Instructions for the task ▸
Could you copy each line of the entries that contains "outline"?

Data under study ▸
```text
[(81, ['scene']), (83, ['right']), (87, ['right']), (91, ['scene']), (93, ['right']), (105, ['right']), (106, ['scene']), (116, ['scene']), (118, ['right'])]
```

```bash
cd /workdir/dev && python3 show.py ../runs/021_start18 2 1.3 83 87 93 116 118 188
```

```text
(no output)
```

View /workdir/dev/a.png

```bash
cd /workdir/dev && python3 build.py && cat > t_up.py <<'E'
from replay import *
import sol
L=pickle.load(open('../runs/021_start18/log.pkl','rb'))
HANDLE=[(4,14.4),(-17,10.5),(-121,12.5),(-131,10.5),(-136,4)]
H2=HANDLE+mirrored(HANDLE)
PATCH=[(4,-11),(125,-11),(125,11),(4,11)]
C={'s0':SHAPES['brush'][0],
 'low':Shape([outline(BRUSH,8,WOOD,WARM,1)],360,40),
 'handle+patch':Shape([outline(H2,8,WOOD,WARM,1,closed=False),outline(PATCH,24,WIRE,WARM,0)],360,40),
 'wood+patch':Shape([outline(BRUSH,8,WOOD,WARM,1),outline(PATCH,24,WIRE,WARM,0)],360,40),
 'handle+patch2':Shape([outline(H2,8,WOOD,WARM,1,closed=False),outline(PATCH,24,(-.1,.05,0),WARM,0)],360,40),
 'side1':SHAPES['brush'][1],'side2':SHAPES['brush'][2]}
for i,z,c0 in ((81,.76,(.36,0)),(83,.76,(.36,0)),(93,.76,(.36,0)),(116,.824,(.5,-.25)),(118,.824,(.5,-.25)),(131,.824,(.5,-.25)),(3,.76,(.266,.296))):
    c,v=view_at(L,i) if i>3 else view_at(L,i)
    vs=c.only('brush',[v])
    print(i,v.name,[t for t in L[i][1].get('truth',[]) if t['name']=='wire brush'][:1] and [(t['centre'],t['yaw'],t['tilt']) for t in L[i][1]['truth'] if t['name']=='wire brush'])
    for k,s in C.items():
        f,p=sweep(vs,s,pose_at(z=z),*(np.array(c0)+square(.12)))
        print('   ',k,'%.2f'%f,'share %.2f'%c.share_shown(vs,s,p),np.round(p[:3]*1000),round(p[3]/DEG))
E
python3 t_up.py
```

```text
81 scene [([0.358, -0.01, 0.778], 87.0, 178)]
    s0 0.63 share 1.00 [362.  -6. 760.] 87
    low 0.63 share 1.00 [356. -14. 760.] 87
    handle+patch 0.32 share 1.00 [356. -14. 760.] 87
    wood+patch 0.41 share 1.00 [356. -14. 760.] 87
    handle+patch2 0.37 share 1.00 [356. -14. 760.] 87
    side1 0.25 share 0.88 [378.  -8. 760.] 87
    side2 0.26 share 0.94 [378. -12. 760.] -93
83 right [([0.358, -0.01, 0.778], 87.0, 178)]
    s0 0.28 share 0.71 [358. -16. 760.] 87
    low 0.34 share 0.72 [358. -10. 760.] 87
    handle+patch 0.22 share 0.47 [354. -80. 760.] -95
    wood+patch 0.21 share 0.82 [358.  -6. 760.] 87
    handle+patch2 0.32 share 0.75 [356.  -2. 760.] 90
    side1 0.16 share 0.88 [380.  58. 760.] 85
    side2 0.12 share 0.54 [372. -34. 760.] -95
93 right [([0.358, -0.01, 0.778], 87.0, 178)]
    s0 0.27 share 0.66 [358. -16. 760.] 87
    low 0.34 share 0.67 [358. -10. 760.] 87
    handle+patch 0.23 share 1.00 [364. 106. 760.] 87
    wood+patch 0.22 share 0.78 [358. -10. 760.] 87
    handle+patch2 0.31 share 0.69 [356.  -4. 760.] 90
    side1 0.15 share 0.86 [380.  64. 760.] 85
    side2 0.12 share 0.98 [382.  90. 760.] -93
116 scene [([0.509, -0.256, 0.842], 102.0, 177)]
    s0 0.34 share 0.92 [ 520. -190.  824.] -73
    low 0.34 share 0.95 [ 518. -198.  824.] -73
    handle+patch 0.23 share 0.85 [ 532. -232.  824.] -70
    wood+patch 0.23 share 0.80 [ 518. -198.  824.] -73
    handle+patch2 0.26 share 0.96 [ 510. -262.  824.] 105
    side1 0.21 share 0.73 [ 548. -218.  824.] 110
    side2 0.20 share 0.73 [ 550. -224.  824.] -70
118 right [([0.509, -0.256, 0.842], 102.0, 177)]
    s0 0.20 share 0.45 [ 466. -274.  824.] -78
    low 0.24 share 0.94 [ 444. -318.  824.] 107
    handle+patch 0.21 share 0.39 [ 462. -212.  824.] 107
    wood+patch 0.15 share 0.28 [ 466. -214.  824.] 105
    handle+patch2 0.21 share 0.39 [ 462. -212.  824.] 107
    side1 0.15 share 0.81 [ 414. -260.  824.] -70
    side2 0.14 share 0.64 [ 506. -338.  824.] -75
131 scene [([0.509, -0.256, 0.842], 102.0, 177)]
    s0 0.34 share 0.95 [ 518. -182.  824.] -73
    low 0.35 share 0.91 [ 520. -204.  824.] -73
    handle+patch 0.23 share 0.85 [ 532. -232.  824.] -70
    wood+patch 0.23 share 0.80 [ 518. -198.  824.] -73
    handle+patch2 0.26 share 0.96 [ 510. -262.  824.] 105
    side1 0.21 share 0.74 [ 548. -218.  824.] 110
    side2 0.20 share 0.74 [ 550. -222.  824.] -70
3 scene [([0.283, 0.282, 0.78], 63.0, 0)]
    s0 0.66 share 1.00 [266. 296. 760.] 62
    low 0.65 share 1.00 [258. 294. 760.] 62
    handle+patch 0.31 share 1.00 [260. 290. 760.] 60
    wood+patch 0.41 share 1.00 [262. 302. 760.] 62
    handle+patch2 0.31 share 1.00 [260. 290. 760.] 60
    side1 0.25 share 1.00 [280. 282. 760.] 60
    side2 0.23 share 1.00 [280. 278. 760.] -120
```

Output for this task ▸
 'low':Shape([outline(BRUSH,8,WOOD,WARM,1)],360,40),
 'handle+patch':Shape([outline(H2,8,WOOD,WARM,1,closed=False),outline(PATCH,24,WIRE,WARM,0)],360,40),
 'wood+patch':Shape([outline(BRUSH,8,WOOD,WARM,1),outline(PATCH,24,WIRE,WARM,0)],360,40),
 'handle+patch2':Shape([outline(H2,8,WOOD,WARM,1,closed=False),outline(PATCH,24,(-.1,.05,0),WARM,0)],360,40),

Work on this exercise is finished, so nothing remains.